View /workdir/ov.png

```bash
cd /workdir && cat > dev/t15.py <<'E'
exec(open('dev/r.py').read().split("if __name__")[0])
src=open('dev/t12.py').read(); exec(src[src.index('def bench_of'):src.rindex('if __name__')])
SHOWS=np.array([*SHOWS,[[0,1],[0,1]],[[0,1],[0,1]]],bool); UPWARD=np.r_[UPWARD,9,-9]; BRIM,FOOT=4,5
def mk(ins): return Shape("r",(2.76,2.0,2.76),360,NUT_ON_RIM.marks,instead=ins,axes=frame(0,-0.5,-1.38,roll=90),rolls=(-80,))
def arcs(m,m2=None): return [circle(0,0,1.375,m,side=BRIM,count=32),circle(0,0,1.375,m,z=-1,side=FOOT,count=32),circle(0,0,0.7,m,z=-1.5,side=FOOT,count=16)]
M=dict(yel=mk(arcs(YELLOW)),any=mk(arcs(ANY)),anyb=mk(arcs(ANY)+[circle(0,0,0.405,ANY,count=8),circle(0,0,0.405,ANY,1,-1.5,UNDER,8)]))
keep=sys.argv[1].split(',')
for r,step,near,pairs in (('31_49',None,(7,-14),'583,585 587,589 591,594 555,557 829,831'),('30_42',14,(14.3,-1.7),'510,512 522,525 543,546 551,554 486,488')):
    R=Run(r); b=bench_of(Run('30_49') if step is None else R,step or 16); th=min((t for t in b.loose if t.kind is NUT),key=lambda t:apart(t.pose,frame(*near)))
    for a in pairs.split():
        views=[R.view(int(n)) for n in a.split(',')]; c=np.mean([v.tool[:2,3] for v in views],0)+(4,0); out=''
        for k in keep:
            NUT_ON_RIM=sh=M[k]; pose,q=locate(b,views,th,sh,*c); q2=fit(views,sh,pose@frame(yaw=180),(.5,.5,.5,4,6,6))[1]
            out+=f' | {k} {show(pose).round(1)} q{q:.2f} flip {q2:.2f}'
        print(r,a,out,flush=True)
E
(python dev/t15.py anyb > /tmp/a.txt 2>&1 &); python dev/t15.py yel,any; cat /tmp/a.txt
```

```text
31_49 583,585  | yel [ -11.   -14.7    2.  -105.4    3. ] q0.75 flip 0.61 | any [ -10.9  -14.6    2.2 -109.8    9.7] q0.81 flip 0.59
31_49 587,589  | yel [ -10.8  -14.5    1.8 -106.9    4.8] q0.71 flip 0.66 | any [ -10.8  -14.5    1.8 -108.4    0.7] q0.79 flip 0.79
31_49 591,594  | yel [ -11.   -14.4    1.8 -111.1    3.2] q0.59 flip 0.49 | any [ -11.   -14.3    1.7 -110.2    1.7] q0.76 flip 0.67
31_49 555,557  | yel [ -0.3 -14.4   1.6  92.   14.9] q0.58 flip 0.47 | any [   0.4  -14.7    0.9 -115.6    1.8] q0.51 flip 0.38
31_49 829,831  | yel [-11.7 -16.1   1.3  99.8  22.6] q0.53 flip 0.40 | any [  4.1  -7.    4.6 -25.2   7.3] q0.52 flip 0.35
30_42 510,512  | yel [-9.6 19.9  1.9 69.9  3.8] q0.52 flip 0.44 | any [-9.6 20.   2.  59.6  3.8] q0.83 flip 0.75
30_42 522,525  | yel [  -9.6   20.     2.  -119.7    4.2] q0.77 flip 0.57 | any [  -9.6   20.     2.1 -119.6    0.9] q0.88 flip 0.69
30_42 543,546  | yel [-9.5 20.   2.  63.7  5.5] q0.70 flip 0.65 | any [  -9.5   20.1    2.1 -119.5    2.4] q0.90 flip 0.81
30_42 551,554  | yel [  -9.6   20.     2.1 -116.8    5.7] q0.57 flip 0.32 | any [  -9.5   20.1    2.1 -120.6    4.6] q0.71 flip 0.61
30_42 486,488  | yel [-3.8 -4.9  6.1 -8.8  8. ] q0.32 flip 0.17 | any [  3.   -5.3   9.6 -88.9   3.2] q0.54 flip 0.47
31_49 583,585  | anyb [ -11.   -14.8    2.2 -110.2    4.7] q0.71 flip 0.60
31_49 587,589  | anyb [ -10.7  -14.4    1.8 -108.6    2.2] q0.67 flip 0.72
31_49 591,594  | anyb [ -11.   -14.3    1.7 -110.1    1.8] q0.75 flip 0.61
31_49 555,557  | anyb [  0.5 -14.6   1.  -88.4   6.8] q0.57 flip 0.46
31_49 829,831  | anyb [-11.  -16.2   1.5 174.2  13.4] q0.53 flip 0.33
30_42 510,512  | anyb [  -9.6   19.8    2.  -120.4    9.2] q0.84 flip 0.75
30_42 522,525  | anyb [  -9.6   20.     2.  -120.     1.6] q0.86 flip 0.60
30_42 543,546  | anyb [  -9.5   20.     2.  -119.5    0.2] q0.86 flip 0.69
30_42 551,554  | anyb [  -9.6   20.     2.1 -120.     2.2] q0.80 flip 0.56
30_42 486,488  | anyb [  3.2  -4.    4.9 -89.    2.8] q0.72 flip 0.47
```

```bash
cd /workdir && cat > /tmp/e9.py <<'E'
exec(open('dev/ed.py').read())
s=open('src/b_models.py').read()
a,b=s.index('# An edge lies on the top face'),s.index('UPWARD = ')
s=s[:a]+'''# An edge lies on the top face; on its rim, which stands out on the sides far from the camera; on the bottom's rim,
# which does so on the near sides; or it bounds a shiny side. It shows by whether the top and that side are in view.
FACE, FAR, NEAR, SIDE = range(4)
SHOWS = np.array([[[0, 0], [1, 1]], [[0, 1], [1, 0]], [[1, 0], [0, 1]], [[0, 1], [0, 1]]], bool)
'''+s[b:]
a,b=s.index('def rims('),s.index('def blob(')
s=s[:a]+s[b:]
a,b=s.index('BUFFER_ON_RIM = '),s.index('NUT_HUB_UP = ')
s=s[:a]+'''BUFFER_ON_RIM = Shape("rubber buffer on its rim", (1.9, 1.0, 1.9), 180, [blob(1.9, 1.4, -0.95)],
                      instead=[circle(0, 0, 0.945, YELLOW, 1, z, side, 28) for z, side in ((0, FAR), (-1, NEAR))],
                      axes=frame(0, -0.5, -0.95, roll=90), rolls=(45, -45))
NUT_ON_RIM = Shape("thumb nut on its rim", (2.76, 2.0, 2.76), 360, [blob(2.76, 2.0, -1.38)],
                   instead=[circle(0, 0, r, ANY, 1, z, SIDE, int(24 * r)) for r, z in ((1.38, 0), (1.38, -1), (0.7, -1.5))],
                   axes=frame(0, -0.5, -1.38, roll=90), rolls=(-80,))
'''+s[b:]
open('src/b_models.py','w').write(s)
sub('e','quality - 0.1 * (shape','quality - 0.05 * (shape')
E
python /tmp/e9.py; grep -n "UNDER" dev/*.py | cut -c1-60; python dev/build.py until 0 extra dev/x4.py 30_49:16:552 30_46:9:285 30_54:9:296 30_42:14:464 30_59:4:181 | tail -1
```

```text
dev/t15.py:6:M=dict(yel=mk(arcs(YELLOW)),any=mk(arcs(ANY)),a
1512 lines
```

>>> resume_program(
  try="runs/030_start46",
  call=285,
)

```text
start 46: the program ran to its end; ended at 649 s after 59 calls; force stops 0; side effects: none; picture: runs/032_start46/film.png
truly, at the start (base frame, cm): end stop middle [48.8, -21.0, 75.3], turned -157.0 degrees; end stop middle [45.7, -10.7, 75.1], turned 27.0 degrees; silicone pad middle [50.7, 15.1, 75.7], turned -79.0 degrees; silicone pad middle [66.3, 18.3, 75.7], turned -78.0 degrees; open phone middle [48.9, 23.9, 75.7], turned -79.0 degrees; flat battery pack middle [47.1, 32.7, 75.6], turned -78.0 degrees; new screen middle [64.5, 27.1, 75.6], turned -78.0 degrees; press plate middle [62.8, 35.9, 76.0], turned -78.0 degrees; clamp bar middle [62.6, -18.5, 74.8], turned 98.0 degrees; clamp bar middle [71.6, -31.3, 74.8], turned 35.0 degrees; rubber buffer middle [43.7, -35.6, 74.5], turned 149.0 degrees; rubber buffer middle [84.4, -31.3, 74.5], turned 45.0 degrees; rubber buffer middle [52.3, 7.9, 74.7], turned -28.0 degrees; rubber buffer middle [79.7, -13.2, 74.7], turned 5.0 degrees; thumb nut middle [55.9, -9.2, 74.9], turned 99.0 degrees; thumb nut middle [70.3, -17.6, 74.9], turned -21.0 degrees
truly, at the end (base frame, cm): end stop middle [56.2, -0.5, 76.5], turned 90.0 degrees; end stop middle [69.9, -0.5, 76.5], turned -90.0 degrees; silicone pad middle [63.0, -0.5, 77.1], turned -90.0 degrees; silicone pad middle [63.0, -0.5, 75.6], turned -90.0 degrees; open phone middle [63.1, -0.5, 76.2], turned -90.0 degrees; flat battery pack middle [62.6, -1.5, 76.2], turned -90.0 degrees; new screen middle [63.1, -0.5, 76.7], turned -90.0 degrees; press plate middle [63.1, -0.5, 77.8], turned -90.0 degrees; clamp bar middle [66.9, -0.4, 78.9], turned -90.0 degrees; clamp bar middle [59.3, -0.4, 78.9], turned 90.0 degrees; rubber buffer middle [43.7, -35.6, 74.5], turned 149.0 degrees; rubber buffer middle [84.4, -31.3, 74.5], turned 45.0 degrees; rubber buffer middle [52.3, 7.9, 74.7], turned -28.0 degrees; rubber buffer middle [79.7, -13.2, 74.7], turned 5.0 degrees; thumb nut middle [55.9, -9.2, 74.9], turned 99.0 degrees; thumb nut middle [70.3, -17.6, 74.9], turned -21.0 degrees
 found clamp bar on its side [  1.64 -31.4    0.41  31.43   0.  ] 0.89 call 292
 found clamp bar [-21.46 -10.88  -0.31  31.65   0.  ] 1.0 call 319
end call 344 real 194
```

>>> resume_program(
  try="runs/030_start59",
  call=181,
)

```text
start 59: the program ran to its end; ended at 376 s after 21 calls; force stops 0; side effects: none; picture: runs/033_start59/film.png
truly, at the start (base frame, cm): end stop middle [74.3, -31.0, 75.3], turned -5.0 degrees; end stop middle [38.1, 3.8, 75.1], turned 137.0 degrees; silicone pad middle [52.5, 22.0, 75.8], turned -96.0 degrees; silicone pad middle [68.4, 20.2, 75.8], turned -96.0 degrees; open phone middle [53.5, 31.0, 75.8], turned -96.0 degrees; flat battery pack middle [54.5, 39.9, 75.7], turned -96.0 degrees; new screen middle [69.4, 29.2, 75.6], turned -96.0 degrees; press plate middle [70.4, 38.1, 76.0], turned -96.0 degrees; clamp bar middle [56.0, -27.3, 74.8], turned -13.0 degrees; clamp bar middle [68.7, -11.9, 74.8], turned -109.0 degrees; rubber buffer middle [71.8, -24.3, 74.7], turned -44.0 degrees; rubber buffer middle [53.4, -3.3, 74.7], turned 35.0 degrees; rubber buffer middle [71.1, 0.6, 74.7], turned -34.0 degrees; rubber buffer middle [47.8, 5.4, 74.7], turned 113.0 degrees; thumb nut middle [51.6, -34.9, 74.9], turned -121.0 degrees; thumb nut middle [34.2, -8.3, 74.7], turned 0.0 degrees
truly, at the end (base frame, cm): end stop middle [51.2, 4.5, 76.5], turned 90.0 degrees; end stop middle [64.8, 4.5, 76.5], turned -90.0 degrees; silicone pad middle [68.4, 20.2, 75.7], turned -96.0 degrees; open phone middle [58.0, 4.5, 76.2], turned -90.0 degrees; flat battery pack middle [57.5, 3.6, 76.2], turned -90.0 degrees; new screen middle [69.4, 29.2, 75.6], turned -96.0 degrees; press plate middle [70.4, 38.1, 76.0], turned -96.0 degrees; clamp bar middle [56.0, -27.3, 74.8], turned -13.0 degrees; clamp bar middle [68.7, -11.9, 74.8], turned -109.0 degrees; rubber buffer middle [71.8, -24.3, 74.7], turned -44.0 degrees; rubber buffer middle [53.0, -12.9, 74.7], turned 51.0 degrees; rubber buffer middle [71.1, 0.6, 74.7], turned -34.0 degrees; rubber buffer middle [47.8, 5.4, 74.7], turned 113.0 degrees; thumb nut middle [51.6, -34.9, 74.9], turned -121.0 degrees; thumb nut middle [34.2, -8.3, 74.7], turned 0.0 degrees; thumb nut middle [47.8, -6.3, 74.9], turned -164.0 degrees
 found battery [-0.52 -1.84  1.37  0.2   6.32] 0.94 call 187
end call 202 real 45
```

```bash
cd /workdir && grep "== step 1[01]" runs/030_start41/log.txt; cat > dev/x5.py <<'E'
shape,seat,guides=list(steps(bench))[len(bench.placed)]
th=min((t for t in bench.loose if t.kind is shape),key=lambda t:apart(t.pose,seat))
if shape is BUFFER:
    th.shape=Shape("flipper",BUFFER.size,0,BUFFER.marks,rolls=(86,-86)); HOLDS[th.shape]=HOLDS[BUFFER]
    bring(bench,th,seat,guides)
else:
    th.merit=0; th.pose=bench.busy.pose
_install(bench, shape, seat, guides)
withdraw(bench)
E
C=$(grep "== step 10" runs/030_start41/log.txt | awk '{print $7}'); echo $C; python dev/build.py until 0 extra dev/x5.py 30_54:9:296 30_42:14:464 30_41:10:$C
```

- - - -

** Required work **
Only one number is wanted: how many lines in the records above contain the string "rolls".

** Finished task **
4